At high concentrations, ingested or inhaled cyanide is an extremely potent and rapidly acting metabolic poison, due to its complete disruption of cellular oxygen utilization resulting in cytotoxic hypoxia, dysfunction and death.
This dramatic pattern of acute cyanide-induced metabolic disease is however seen only with accidental or suicidal poisoning.
If cyanide exposure occur from cassava intake it is more likely to cause chronic sublethal cyanide poisoning, which has been implicated as an aggravating factor in iodine deficiency disorder.
Neurological disease, and more recently, some tropical variants of diabetes mellitus have also been attributed to cyanide exposure from cassava.

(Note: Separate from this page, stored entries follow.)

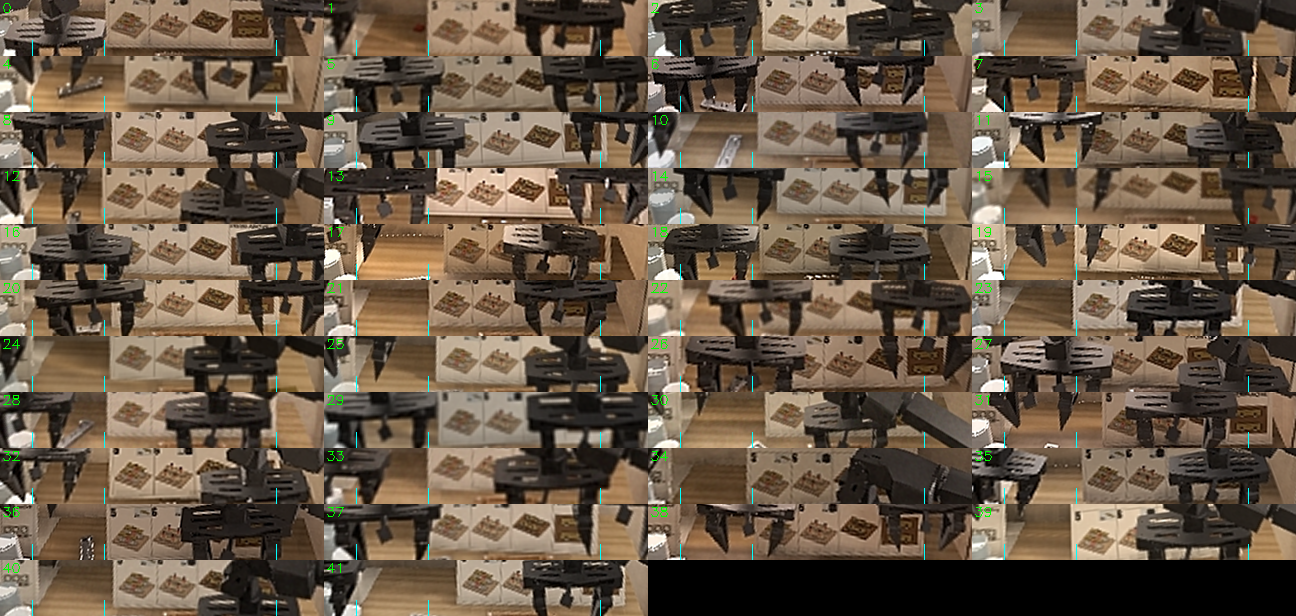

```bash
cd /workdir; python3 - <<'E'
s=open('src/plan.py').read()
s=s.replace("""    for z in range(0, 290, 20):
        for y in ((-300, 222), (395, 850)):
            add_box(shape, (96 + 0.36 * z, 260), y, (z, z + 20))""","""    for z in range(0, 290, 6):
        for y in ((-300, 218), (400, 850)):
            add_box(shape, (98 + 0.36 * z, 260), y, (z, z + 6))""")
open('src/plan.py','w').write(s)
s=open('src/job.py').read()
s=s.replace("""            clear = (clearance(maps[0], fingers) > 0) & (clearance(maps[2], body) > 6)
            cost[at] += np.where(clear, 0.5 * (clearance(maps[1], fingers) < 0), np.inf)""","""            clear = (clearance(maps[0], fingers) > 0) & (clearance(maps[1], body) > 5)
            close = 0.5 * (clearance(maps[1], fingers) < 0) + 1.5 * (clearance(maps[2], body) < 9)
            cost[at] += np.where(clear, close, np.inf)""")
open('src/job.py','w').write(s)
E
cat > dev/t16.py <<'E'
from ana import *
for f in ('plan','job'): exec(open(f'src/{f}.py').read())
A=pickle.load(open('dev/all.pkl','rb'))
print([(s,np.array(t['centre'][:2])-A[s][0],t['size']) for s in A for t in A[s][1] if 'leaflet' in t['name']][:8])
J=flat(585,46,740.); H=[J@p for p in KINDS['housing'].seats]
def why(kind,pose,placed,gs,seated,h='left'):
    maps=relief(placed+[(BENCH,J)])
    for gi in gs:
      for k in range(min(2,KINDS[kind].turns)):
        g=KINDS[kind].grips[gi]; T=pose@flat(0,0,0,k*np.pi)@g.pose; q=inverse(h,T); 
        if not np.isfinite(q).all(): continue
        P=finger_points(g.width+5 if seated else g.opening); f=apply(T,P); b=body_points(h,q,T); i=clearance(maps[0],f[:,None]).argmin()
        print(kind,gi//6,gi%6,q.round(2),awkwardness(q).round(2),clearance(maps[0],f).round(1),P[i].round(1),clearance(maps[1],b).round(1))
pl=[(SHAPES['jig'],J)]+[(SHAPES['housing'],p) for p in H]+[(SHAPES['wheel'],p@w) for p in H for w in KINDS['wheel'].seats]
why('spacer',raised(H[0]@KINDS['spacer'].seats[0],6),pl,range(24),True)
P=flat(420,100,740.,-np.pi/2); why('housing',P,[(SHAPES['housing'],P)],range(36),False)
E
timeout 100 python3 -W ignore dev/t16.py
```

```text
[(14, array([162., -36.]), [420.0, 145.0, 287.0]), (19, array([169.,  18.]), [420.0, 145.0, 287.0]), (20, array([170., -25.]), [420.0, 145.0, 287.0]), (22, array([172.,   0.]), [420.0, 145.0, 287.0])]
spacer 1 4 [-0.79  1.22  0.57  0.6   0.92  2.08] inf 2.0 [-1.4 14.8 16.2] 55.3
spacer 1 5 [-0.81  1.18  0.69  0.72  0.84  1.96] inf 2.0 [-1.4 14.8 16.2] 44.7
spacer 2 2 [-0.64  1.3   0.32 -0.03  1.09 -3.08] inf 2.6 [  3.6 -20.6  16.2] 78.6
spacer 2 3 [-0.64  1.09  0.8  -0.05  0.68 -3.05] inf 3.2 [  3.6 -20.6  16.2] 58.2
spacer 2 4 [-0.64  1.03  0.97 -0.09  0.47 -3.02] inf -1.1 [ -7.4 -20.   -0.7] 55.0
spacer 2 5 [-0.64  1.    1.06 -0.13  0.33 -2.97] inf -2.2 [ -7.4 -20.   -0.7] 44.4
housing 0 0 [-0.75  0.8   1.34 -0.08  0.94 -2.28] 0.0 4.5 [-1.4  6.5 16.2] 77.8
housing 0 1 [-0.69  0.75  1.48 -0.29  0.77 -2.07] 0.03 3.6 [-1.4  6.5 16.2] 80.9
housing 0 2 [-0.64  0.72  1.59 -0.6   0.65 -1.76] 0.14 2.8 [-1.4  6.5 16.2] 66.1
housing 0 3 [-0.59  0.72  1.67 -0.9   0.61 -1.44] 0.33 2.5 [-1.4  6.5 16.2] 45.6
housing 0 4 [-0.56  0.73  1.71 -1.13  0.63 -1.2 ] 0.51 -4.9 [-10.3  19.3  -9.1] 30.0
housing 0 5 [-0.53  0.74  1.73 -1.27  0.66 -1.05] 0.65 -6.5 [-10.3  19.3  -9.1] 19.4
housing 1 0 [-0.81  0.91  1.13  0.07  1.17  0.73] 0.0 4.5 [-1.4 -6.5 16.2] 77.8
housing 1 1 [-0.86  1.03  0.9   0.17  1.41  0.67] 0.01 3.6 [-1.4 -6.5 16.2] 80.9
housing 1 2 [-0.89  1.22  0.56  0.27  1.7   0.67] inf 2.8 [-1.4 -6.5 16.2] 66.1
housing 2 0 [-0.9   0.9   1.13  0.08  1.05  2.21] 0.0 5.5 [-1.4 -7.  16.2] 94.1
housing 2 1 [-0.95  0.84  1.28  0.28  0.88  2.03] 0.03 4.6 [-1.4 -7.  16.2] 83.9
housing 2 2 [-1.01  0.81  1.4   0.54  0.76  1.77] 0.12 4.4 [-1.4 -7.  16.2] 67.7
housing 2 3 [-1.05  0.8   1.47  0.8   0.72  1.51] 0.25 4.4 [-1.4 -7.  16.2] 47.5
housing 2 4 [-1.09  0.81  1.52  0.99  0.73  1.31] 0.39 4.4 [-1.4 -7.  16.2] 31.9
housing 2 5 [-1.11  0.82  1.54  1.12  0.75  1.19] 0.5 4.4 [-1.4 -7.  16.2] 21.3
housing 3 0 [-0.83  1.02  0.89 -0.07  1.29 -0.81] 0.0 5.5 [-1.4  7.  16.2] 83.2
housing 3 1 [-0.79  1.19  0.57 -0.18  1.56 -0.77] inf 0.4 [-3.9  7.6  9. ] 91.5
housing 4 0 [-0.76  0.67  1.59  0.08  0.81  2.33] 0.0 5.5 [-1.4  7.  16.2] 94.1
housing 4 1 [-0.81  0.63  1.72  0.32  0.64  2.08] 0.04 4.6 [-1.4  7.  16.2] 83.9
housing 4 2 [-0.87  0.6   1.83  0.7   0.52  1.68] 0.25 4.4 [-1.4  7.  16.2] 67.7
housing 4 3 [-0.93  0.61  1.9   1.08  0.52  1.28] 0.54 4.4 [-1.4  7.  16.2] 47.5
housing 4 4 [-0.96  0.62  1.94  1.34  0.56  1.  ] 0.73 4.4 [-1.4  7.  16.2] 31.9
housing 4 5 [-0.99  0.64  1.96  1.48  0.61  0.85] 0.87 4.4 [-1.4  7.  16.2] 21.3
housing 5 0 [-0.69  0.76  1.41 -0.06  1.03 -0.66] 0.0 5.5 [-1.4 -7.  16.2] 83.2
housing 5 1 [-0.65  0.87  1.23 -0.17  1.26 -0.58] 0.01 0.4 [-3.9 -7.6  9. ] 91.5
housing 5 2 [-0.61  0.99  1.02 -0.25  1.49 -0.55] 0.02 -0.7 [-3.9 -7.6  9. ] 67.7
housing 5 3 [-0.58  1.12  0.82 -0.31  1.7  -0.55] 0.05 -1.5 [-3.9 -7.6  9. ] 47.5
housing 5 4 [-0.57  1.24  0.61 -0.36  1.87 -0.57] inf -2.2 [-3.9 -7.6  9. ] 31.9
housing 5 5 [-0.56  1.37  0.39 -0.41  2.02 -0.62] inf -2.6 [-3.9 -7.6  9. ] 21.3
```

There are human and animal data for and against the hypothesis that cyanide from cassava may be an etiological factor in diabetes. Recent work from my laboratory and elsewhere, using human and animal models, indicates that the likelihood appears remote, that cyanide-induced pancreatic islet damage and diabetes constitute a distinct clinico-pathological entity, as suggested by the WHO Expert Committee on Diabetes. Our studies in rats suggest that cassava may have a diabetogenic potential independent of its cyanogenic potential. Such potential may be mediated by malnutrition.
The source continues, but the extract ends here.